This morning I received a news release from NORD. This is good news for those of us living with Kennedy’s Disease. When a treatment is discovered, we would hate to see something that works tied up in ‘red-tape’ (a long approval process).
The last two paragraphs of this news release summarize the findings and reason for the study.
LANDMARK NORD STUDY CONCLUDES FDA IS FLEXIBLE IN REVIEWING THERAPIES FOR RARE DISEASES
Study Catalogues Flexibility in Orphan Drugs Approved Since 1983
Released at the U.S. Conference on Rare Diseases and Orphan Products, the report examined the basis for FDA’s approval of 135 non-cancer “orphan drugs” … those for rare diseases since the Orphan Drug Act was enacted in 1983 to provide incentives to encourage development of treatments for rare diseases.
This is the first study of its kind ever conducted and the first time that there has been a systematic
examination of the basis for approval for any category of drug products extending over such a long period of time. The study demonstrates a decades-long pattern of flexibility in FDA review of orphan drugs.
Frank J. Sasinowski, chairman of the NORD board of directors and author of the report, said: “We wanted to determine whether FDA requires that orphan drug applications provide the conventional effectiveness data that are ordinarily expected for most drugs for more prevalent diseases, or whether the agency has over the years exercised flexibility in approving drugs for patients with rare diseases. This issue is critical to the patients and families NORD serves because the patient population available for testing of orphan drugs is, by definition, more limited than for drugs for more prevalent diseases.”
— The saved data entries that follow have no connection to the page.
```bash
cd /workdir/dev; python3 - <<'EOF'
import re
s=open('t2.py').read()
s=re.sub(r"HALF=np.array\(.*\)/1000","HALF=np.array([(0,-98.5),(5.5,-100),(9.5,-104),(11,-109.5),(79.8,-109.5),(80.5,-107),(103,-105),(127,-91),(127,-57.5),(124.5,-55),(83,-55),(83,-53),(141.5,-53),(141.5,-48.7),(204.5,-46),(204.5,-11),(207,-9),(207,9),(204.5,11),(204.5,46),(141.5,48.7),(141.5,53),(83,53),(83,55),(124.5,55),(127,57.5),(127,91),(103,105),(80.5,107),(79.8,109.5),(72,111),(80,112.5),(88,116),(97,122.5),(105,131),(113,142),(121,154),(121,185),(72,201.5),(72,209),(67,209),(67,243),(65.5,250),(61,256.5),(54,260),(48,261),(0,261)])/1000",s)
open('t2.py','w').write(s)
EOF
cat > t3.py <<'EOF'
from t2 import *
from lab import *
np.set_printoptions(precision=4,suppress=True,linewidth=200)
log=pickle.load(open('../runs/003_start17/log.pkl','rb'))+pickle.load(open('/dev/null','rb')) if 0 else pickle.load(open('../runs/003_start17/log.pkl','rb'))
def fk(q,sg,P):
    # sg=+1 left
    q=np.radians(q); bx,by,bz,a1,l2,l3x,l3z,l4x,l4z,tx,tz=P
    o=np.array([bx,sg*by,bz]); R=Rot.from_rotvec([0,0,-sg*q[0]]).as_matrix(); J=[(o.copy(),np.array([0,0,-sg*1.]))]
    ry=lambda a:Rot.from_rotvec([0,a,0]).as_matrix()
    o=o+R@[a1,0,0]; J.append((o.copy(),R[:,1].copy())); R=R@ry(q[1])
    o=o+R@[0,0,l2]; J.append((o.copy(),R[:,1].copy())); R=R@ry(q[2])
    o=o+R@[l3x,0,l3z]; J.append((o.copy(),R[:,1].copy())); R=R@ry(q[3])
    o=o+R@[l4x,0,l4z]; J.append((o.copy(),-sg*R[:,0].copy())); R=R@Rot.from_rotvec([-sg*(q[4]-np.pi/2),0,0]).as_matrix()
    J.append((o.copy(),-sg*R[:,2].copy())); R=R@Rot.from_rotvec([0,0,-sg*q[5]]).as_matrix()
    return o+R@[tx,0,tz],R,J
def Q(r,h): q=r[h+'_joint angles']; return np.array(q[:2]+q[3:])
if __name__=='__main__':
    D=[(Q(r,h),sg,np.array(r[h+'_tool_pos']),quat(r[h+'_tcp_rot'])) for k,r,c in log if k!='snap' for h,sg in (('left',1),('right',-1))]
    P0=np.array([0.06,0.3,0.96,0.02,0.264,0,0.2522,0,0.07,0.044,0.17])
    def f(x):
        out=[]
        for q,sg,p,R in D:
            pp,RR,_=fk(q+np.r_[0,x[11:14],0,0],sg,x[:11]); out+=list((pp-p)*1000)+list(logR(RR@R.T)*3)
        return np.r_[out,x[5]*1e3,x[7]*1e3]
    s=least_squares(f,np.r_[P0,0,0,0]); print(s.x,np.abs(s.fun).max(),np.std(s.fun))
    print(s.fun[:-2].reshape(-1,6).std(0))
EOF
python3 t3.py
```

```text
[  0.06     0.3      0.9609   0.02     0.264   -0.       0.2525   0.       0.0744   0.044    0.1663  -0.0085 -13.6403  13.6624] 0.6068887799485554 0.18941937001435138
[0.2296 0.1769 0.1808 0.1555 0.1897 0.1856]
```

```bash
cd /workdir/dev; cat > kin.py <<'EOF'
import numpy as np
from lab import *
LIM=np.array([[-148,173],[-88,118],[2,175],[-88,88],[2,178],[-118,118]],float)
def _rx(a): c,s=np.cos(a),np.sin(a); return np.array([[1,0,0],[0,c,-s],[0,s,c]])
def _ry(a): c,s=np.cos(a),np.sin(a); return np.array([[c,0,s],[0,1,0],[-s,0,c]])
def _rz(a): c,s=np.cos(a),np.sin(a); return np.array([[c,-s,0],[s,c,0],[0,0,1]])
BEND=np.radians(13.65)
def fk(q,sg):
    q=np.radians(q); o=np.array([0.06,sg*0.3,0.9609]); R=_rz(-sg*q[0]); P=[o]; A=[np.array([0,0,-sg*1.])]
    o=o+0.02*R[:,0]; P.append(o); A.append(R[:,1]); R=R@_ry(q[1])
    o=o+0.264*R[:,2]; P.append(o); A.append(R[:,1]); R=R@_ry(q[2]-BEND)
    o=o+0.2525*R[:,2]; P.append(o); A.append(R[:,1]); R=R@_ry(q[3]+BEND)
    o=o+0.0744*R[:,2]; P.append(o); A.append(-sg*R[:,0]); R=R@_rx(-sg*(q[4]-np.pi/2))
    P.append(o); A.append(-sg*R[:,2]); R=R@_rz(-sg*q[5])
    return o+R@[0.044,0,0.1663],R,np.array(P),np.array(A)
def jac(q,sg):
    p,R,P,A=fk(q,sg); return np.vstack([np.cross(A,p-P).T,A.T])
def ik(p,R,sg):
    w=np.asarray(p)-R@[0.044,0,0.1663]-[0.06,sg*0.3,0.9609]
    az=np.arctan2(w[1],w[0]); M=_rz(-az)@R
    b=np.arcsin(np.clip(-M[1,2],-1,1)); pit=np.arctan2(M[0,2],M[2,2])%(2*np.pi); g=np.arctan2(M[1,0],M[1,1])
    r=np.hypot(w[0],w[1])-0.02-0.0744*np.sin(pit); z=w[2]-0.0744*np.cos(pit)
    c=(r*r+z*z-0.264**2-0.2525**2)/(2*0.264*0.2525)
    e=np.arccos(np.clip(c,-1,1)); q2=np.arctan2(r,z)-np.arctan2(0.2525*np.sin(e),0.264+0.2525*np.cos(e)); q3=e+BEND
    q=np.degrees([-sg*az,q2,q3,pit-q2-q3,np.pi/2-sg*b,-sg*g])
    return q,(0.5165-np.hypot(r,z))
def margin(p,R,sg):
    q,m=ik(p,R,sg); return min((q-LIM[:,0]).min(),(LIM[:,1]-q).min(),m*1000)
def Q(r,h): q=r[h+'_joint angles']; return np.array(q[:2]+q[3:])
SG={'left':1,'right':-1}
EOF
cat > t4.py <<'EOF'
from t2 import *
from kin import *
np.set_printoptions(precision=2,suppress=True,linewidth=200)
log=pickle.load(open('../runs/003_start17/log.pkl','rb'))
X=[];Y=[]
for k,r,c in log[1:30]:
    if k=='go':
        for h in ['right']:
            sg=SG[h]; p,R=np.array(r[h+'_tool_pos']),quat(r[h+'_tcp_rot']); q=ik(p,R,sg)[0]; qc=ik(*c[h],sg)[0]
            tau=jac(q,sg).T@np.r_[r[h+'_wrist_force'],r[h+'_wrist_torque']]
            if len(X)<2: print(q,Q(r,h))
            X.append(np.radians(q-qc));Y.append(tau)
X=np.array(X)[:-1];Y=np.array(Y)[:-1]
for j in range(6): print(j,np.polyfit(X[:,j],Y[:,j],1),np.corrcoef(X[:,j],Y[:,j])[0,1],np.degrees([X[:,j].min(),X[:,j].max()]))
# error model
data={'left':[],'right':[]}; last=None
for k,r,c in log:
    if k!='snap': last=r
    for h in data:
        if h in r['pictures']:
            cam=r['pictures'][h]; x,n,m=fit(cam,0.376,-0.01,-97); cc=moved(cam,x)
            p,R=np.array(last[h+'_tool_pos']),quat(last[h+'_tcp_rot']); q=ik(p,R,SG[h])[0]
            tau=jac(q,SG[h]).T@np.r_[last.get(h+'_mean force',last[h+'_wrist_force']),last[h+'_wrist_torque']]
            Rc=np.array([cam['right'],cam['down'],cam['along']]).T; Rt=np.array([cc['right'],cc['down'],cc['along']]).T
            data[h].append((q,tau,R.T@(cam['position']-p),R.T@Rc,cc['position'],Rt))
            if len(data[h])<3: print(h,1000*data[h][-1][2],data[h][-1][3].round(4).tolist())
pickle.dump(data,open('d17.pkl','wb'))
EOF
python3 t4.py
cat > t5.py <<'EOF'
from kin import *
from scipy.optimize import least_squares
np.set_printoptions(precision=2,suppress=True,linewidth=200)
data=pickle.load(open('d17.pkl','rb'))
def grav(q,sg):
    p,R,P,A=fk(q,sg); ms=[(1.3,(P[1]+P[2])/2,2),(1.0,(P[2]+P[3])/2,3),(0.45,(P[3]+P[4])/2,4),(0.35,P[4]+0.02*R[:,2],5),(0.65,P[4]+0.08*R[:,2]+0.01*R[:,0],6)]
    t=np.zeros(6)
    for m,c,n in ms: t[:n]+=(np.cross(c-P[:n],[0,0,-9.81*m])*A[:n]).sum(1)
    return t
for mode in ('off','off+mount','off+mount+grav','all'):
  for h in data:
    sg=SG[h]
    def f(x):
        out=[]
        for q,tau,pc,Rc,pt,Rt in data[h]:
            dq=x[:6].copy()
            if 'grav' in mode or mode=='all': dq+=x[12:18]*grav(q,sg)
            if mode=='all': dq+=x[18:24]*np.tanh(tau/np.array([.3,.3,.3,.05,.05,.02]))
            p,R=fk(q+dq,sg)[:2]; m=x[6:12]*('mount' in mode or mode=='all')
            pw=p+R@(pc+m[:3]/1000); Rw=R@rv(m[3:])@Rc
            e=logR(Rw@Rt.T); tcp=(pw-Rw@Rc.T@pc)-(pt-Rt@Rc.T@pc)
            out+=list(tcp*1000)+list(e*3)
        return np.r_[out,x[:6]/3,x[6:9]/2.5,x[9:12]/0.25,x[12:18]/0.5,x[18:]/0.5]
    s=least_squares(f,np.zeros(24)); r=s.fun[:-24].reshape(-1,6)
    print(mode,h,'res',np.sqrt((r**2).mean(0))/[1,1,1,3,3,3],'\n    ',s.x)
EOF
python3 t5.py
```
NORD President and CEO Peter L. Saltonstall said: “We are gratified that this extensive study, spearheaded by NORD on behalf of the entire rare disease community, found that there is supportable evidence to document flexibility by FDA medical reviewers. This study should provide an extra level of confidence for investigators, companies and investors who are considering developing new drugs for rare diseases.”
While any disease affecting fewer than 200,000 Americans is defined by law as “rare,” many rare diseases affect only a few hundred or a few dozen people. Conducting the clinical studies required to develop treatments for these diseases poses special challenges to medical researchers, the report pointed out.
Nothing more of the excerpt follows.